"Die Zeit des Service public ist zurückgekehrt", schreibt SGB-Präsident Pierre-Yves Maillard in der Einleitung zur 38-seitigen Analyse. Die SGB-Spitze hat sie am Freitag an einer per Video übertragenen Medienkonferenz vorgestellt. In der Analyse zieht der Gewerkschaftsdachverband eine erste Bilanz für verschiedene Branchen und Lehren aus der Corona-Krise für die Zukunft, und präsentierte dazu einen umfangreichen Katalog mit vielen Forderungen.

Bewährt hat sich laut SGB insbesondere das dichte Netz von gut unterhaltener Infrastruktur im Gesundheitswesen, in der Energieversorgung, bei den Kabel- und Mobilfunkkapazitäten, im öffentlichen Verkehr und bei der Post.

An Koordination gefehlt habe es hingegen im wettbewerbsgetriebenen und föderal organisierten Gesundheitswesen. In der Kinderbetreuung hätten sich die Schwächen der zerstückelten Organisation und der fragmentierten Finanzierung der Angebote gezeigt. Zudem habe die Krise die prekären Arbeitsbedingungen im Kulturbereich in aller Schärfe aufgezeigt. Im Medienbereich habe sich die strukturell bereits vorhandene Krise massiv zugespitzt.

Grenzen und Lücken aufgezeigt

In vielen Bereichen des Service public ist laut Maillard die Sicherstellung eines grundlegenden gesellschaftlichen Bedürfnisses nicht finanziert. So habe die Krise namentlich ein altbekanntes strukturelles Problem bei der Finanzierung des Gesundheitssystems aufgedeckt. Insgesamt habe die Krise dem Trend hin zu Finanzierungssystemen, die nur das direkte Verhältnis zwischen zahlenden Kunden und Dienstleister sähen, die Grenzen aufgezeigt.

Maillard fragte rhetorisch weiter, wie wohl das Vertriebssystem der Post den vervielfachten Paketmengen standgehalten hätte, wenn dessen Finanzierung nicht dank des Restmonopols noch etwas geschützt wäre. Oder wie es im öffentliche Verkehr ausgesehen hätte, wenn dieser seine Tätigkeiten eingestellt hätte, weil er ohne Kunden und Erträge dagestanden hätte.

Öffentliche Betriebe stellten nicht plötzlich und unkoordiniert ihre Dienste ein, um sich kurzfristig einer veränderten Nachfrage anzupassen. "Letzteres hätte in den letzten Monaten eine Negativ-Spirale in Gang gesetzt", schreibt der SGB in einer Mitteilung zur Medienkonferenz.

Stabilisierende Rolle und Zusammenhalt

Die stabilisierende Rolle des Service public habe sich während der Pandemie klar gezeigt, bilanziert die SGB-Spitze.
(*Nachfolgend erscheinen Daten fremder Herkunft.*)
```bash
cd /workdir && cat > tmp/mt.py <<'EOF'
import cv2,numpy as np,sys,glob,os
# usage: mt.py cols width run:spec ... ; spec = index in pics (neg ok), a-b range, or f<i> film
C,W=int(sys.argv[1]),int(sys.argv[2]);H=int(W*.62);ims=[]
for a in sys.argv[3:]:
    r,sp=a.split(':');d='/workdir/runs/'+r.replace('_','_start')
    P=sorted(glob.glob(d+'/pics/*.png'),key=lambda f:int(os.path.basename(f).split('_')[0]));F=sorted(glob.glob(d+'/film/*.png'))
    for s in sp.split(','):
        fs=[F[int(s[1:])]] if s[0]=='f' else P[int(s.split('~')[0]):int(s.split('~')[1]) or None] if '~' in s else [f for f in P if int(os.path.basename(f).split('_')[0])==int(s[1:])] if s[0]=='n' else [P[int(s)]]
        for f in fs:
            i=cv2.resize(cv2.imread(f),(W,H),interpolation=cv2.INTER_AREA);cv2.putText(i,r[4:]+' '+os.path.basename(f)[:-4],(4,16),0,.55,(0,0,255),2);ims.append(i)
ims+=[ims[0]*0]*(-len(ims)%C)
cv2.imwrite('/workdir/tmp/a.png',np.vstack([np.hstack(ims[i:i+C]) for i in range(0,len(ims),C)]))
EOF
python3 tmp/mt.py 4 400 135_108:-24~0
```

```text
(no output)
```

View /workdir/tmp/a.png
In ausserordentlichen und äusserst dringlichen Situationen seien Institutionen, bei denen die Koordination und nicht der Wettbewerb im Vordergrund stehe, fähig, im Sinne des öffentlichen Interesses zu agieren.

"Service public schafft Sicherheit und Vertrauen und hält das Land zusammen", illustrierte SEV-Präsident Giorgio Tuti. Der Service public sei kein Auslauf- sondern ein Erfolgsmodell. Deshalb müsse hier investiert werden. Auch Maillard warb für Investitionen in den Service public, denn dieser sei "eine Ressource, nicht eine Belastung."

"Beim Service public besteht kein Sparpotenzial", unterstützte ihn VPOD-Präsidentin Katharina Prelicz-Huber. Die Krise habe gezeigt, dass die Steuern für Wichtiges eingesetzt würden und wie lebensrettend ein guter Service public sei. Andererseits habe die Krise auch Lücken und die Unterbewertung vieler Berufe sichtbar gemacht.

Sparrunden und Verluste abwenden

Subventionen sind für Maillard die einzige Lösung, um Spitäler vor drastischen Sparrunden zu schützen, und Betreibern im öffentlichen Verkehr die Verluste wegen der Coronakrise auszugleichen. Auch Kindertagesstätten, die Medien und die stark gebeutelte Kulturbranche bräuchten öffentliche Zuschüsse.

Letztere sei von einer massiven Schrumpfung bedroht, führte Beat Santschi, Zentralpräsident des Schweizerischen Musikverbandes, aus. Die kleinen Lockerungen ab Samstag seien eher ein Risiko als eine Chance. Die Verzweiflung über die bürokratischen Hürden sei gross.

Der SGB fordert deshalb, auf jegliche Form von Sparprogrammen zu verzichten. Die krisenbedingten Zusatzausgaben oder Einnahmeausfälle dürften weder zu Leistungs- noch zu Lohnkürzungen führen. Angestellte, insbesondere im Pflegesektor, müssten besser gestellt werden.